A few miles farther north along the path, I had visited the writing hut of the poet and librettist Ronald Duncan, who is oddly best known as the writer of Jack Cardiff’s 1968 Marianne Faithfull bikesploitation flick Naked Under Leather. If there was but one more writer’s hut in the immediate area, Cornwall could be exploiting a Writers’ Huts Trail tourist boom, instead of just sending coachloads of flushed women to the various places where Aidan Turner, in Poldark, unreasonably raised the levels to which men are expected to maintain their abdomens.

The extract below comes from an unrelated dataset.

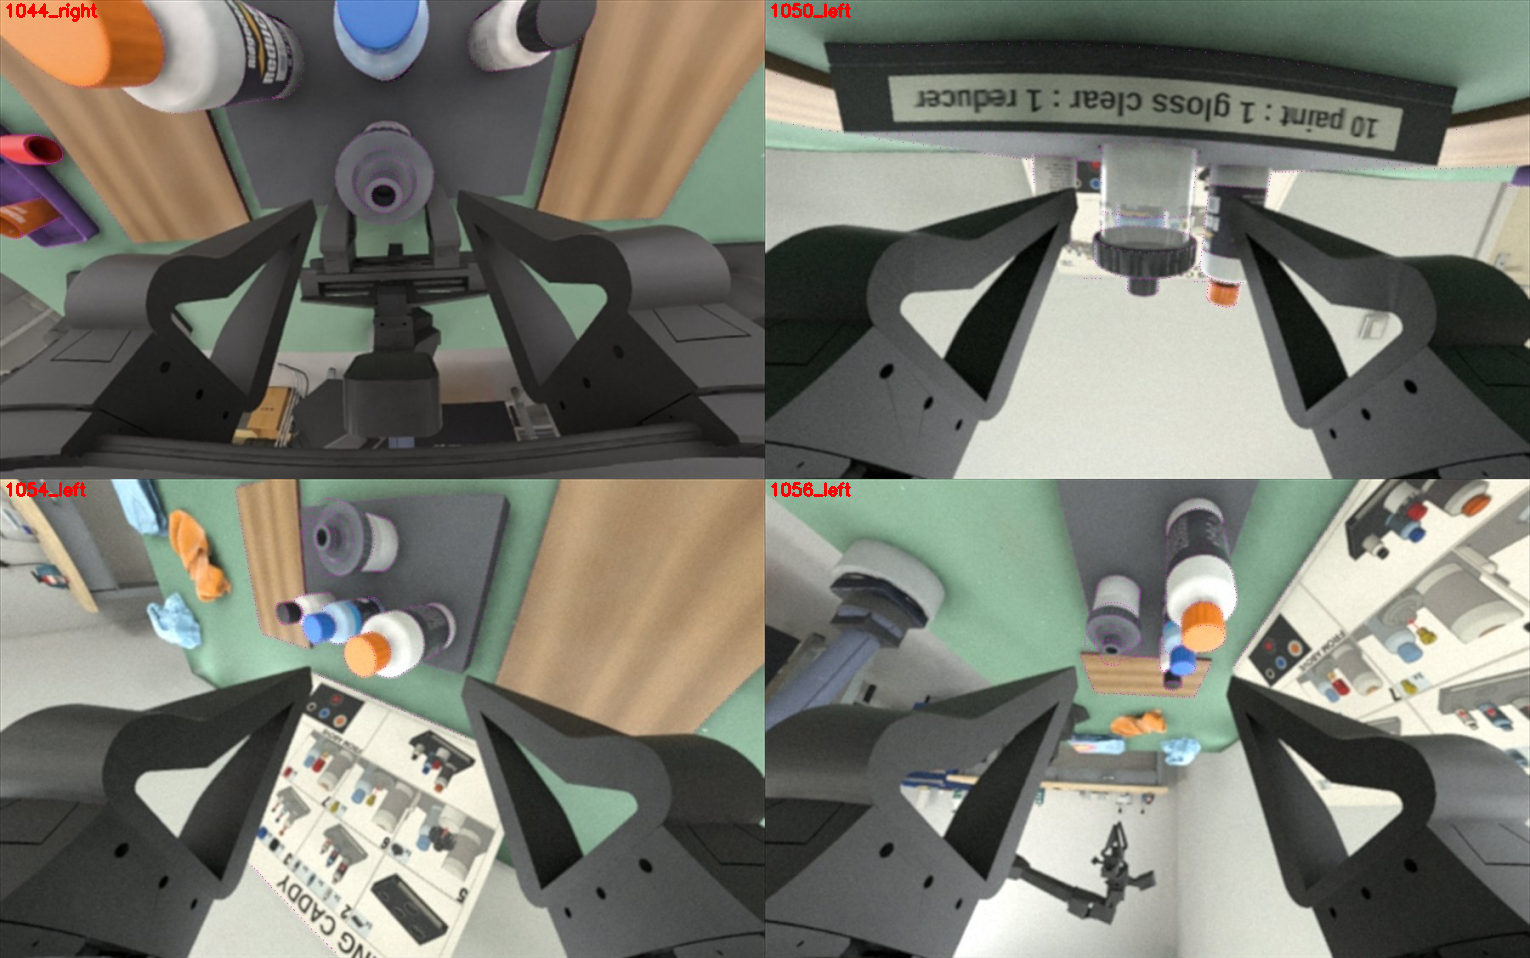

But the county has still got loads going for it. Hall for Cornwall’s luxurious 2018 refurbishment is now completed, with £2.1m of EU European Regional Development Fund money, which the people of Cornwall, still wreckers at heart, sneakily snaffled before voting leave. The county’s EU funding was then replaced by a Westminster bung of less than 50% of what Brussels used to give it.
When the people of Cornwall, and of Britain generally, wonder why they are even worse off than before, they should acknowledge the financial crisis, the pandemic and Putin’s war. But above all, they also need to acknowledge Brexit. Strange that the chancellor neglected to mention it.